日本では、ヤマオダマキの変種であるとされていますが、よく調べてゆくと、オオヤマオマダキとヤマオマダキと双方が分布・育っているのは日本のみとのことで、オオヤマオダマキしか分布しない中国やロシアなど東アジアでは、オオヤマオダマキとヤマオダマキは別種とされています。

オオヤマオダマキとヤマオダマキを比べてみると、形状はほとんど変わりません。「大(オオ)」という頭文字がつきますが、大きさもほぼ同じとのこと。両者は、花が開いた時の「距」の部分に違いあり、そこが見分けるポイントとなります。

  • 距の先端が下を向いたまま→オオヤマオダマキ
  • 距の先端が真っすぐ伸びたもの→ヤマオダマキ

和名の苧環とは、紡いだ麻糸を、内を空にして丸く巻いた形を言い、オオヤマオダマキよりもヤマオダマキ(右)の様が、距がなく4本または5本の芯が空に真っすぐ伸び散る分、その様に近いようです。花の様子が苧環に似ていることから。

葉は、根生葉と上部の葉で大きく形を変えます。根生葉は束生し、2回3出複葉…つまり葉柄から三つの小葉を出し、その小葉がさらに3つの小葉に分かれるといった葉を広げます。その葉柄の長さは15-25cmになります。一方の茎の上部の葉は3~4cmの扇形、先端が2~3中裂し、さらに2~3浅裂しています。

オオヤマオダマキの花は、6月から8月に、枝分かれしたそれぞれの茎の先端部に直径3~4cmほどの花を咲かせます。その花の形状は非常にユニークです。まず、斜め下方向に咲いていることです。虫媒花と思われます。

赤茶色の5枚の花弁のように広がるのは、実は萼片で、花の中央の先端部が淡黄色のものが花弁です。長さが1.2~2.5cm、花弁も5枚です。花弁の基部に近い部分は重なり合って5つの部屋ができているように観えます。

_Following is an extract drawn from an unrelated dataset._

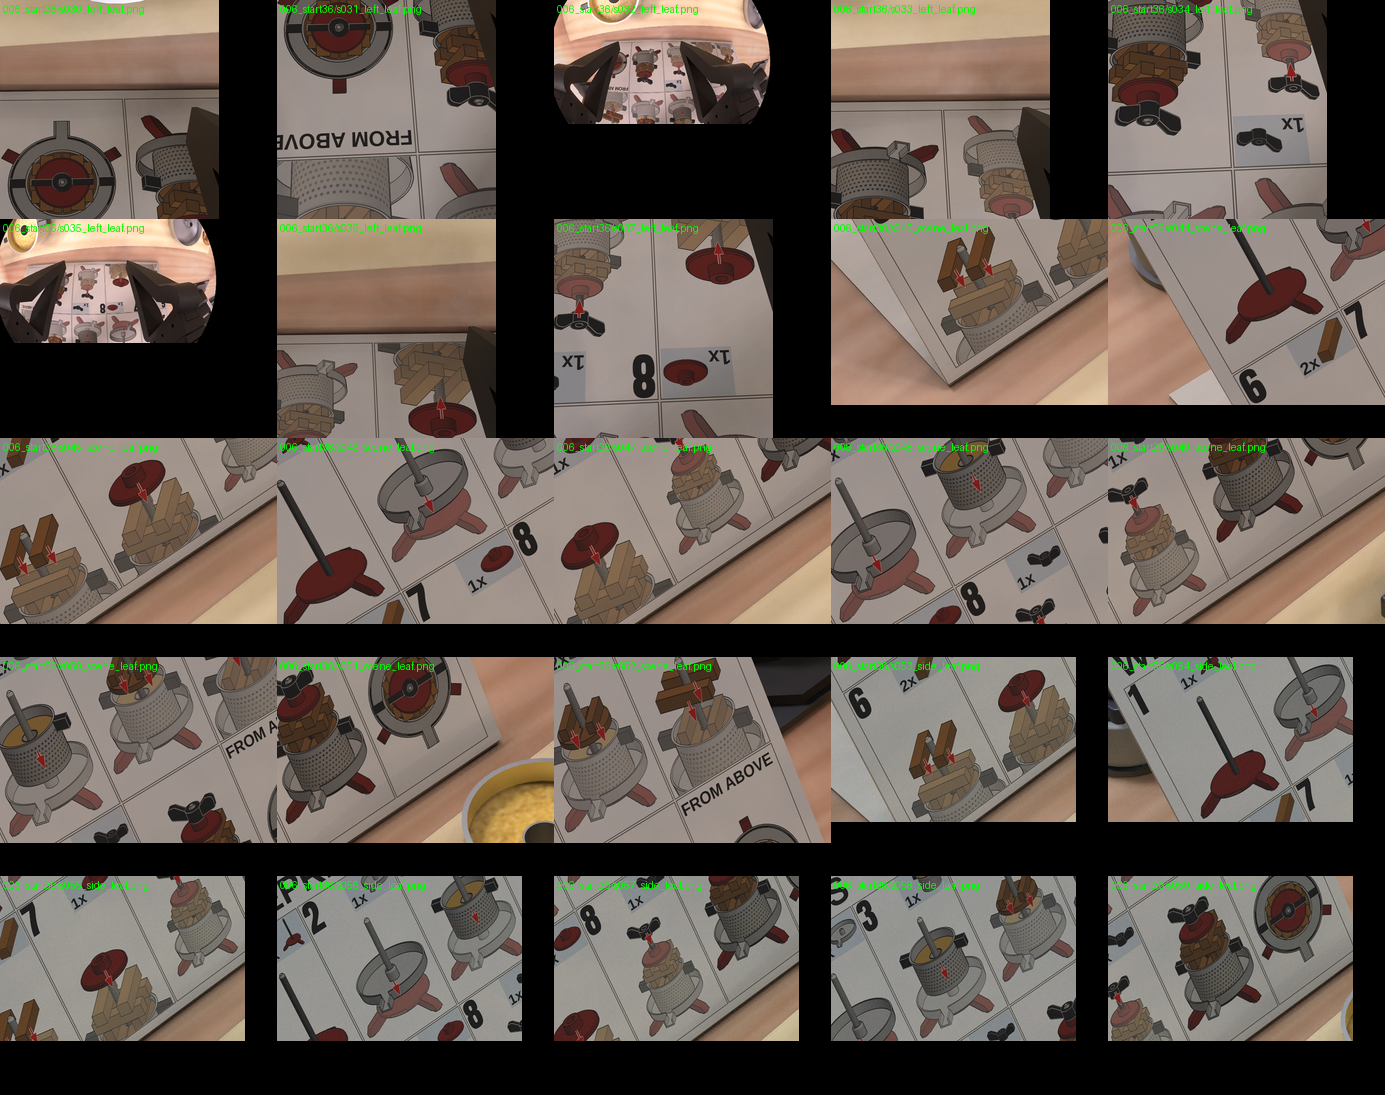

オダマキの花の仲間で、このオオヤマオダマキが最も特徴的な部分は後ろ方向に突き出す花弁の一部である「距(きょ…花の後ろに突き出した中空の角状のもの)」と呼ばれる部分です。距の先端部が内側に巻き込み、その先が球状になっているのが面白いです。

花弁の中央に雄しべ(先端部が黒ずんでいる)を多数つけ、よく見ると中央に雌しべが1つ伸びているのも確認できます。

果実は袋果です。受粉した雌しべは、下向きから上向きに変わり、萼片と花弁はやがて落ちていくが、その中で雌蕊が成熟して、長さ1.5-2cmの5個の袋果の果実となります。腺質の短毛が密に生えています。袋果の中には、光沢のある黒色の種子が多数つくられています。風で飛んでいく細かな種です。